The table below plays out purchases with random amounts over a year and then tallies the result:
Pay Period | Amount Deferred | Price Per Share |
Shares Purchased |
Total Shares | Total Value |
1 | $100 | $10.55 | 9.4787 | 9.4787 | $100.00 |
2 | $100 | $10.44 | 9.5785 | 19.0572 | $198.96 |
3 | $100 | $9.92 | 10.0806 | 29.1378 | $289.05 |
4 | $100 | $10.33 | 9.6805 | 38.8183 | $400.99 |
5 | $100 | $11.95 | 8.3682 | 47.1865 | $563.88 |
6 | $100 | $11.36 | 8.8028 | 55.9893 | $636.04 |
7 | $100 | $9.14 | 10.9409 | 66.9302 | $611.74 |
8 | $100 | $9.54 | 10.4822 | 77.4124 | $738.51 |
9 | $100 | $11.67 | 8.569 | 85.9814 | $1003.40 |
10 | $100 | $9.76 | 10.2459 | 96.2273 | $939.18 |
11 | $100 | $10.46 | 9.5602 | 105.7875 | $1106.54 |
12 | $100 | $9.62 | 10.395 | 116.1825 | $1117.68 |
13 | $100 | $10.23 | 9.7752 | 125.9577 | $1288.55 |
14 | $100 | $10.70 | 9.3458 | 135.3035 | $1447.75 |
15 | $100 | $10.40 | 9.6154 | 144.9189 | $1507.16 |
16 | $100 | $11.52 | 8.6806 | 153.5995 | $1769.47 |
17 | $100 | $11.37 | 8.7951 | 162.3946 | $1846.43 |
18 | $100 | $10.91 | 9.1659 | 171.5605 | $1871.73 |
19 | $100 | $11.55 | 8.658 | 180.2185 | $2081.52 |
20 | $100 | $10.37 | 9.6432 | 189.8617 | $1968.87 |
21 | $100 | $10.19 | 9.8135 | 199.6752 | $2034.69 |
22 | $100 | $9.98 | 10.02 | 209.6952 | $2092.76 |
23 | $100 | $11.89 | 8.4104 | 218.1056 | $2593.28 |
24 | $100 | $11.82 | 8.4602 | 226.5658 | $2678.01 |
25 | $100 | $10.33 | 9.6805 | 236.2463 | $2440.42 |
26 | $100 | $11.41 | 8.7642 | 245.0105 | $2795.57 |
The table above was created by generating random prices between $9 and $11.99 over the 26 periods. In real life, your investment wouldn’t likely have such wildly-fluctuating values during the course of 26 pay periods – I used this degree of fluctuation to demonstrate the benefit of DCA when the investment is relatively volatile.
The Advantage
If, instead of investing $100 every two weeks you saved up the entire $2600 and invested it at the end of the 26th pay period, you would be purchasing all of the shares at $11.41, for a total of 227.8703 shares. By DCA, your $2600 has increased in value such that you hold 245.0105 shares, with a value of $2795.57 – a net benefit of $195.57.

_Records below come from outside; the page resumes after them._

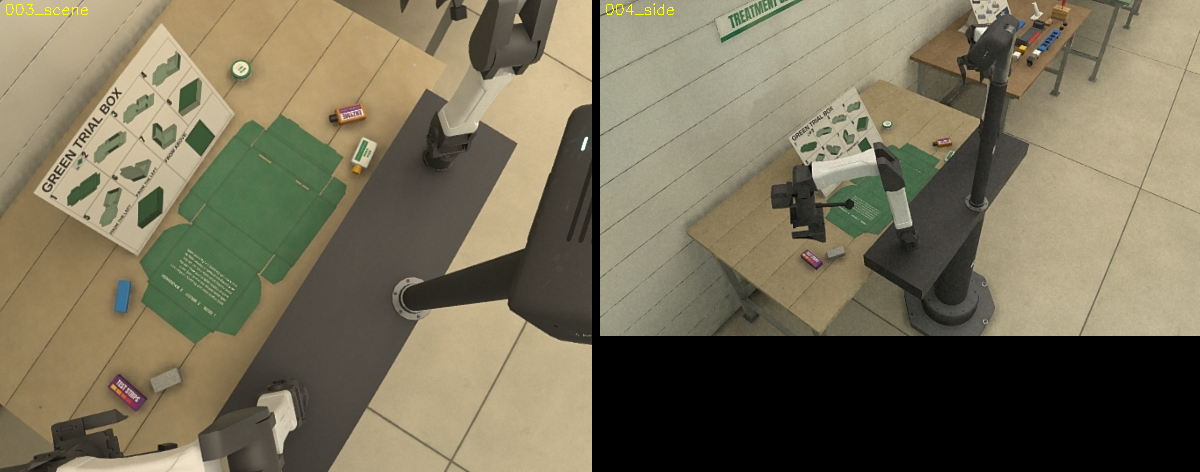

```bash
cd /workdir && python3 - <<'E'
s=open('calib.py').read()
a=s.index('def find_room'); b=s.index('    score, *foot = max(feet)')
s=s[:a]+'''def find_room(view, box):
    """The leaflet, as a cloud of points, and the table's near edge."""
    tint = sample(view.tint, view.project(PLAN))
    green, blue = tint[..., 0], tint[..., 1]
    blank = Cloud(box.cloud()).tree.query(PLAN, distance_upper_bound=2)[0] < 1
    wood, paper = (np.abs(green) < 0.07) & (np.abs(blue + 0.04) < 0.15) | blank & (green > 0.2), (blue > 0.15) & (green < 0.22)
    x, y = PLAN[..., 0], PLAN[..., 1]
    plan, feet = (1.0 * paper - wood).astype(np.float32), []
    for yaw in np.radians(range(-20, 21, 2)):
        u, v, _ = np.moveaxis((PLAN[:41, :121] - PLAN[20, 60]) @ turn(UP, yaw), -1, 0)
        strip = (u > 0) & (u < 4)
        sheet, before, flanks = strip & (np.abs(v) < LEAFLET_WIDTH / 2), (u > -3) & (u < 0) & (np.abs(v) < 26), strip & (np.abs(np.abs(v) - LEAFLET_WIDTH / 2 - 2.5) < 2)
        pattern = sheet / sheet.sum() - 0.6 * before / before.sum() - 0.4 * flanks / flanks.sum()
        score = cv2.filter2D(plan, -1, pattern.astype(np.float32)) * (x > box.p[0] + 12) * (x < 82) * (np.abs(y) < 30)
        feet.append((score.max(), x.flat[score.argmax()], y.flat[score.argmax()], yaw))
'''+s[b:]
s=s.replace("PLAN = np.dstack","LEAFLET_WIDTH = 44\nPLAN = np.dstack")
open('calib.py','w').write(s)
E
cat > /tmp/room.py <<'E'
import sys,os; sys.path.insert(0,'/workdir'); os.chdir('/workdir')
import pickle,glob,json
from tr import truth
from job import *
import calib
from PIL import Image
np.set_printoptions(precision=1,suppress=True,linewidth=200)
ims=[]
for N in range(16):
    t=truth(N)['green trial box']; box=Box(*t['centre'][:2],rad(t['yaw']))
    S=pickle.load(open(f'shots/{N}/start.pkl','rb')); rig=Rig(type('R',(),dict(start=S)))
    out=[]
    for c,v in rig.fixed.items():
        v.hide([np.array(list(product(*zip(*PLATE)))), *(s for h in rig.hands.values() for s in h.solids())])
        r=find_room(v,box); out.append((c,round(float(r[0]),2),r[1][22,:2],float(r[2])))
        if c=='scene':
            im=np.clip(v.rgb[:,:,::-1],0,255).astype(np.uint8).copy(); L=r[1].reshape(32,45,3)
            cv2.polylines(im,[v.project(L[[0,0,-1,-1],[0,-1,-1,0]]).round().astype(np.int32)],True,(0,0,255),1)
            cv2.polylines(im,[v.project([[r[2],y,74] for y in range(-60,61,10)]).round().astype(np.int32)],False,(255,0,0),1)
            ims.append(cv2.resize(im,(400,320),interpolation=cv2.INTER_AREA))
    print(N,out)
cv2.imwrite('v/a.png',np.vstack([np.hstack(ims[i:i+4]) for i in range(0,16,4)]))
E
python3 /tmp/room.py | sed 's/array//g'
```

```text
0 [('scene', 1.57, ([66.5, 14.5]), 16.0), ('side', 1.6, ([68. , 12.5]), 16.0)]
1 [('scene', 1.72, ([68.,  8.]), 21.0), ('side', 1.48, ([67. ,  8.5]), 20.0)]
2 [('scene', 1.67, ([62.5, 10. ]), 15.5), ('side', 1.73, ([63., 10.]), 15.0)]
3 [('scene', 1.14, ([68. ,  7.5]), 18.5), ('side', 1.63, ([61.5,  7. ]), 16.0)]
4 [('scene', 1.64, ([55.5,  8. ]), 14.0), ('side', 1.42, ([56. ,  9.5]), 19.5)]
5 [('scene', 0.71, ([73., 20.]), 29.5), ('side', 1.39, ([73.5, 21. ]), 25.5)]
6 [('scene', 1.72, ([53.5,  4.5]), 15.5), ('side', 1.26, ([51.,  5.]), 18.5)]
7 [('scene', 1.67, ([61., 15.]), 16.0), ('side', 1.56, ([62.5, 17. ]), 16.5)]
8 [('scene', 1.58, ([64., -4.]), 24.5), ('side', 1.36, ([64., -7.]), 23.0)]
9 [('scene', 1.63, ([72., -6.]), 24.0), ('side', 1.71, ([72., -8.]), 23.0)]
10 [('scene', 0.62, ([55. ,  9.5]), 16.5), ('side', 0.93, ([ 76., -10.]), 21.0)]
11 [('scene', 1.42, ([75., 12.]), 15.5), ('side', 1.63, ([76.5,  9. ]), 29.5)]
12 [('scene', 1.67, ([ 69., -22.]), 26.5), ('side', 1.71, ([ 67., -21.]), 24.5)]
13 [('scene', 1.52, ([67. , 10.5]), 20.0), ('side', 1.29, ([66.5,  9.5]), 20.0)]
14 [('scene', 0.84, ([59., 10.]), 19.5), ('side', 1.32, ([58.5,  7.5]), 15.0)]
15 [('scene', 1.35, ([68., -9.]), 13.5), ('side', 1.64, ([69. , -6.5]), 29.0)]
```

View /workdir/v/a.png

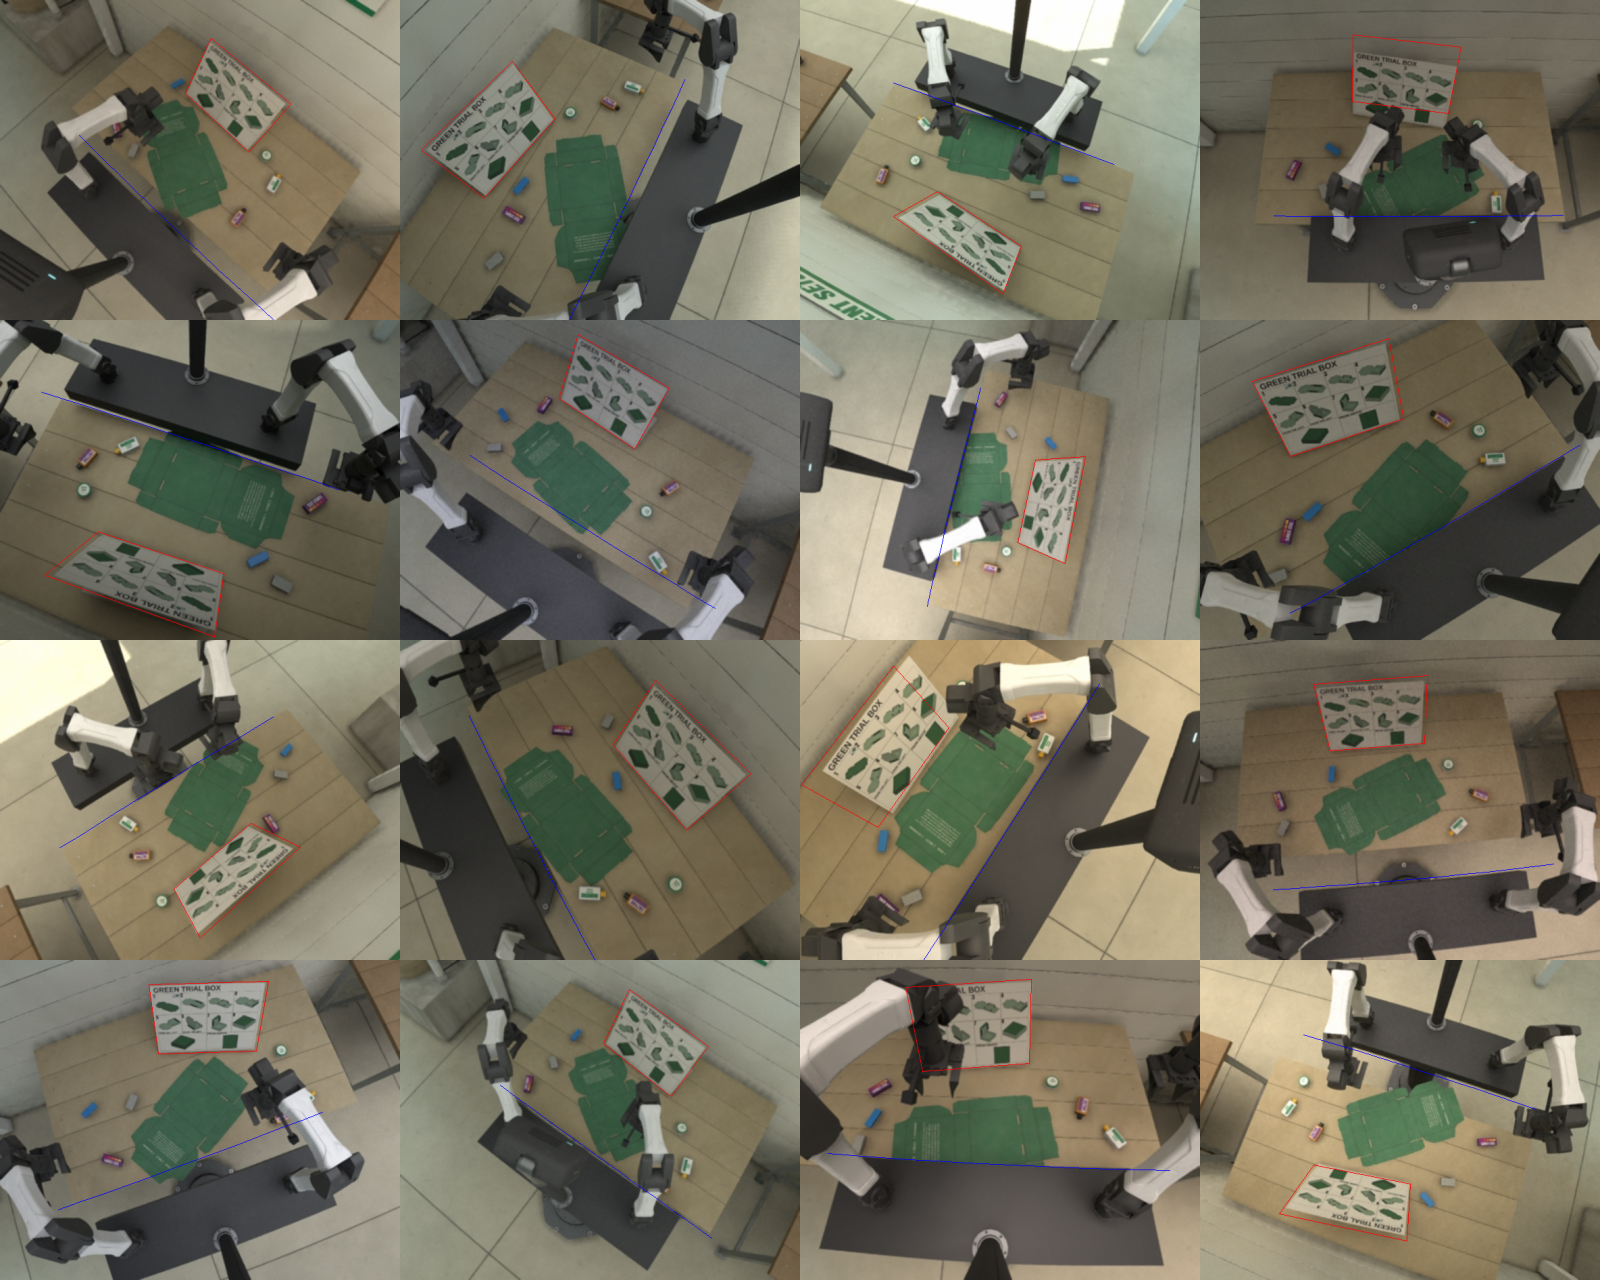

On the other hand, if you had $2600 to invest at the beginning of the table when the price was $10.55 per share, you would have purchased a total of 246.4455 shares, which would be worth a total of $2811.94 at the end of the 26 periods.
You can see from the table that by Dollar-Cost-Averaging, you achieve an average price per share over the period that is beneficial to you – since you’re purchasing exactly the same dollar amount of shares every time. When the price is high, you buy fewer shares, and when the price is low you buy more shares. By doing this over a long period of time, such as 30 years, you will avoid the risk associated with saving up a large sum of money and (perhaps) purchasing shares in an investment at a relatively high price by comparison over the savings period.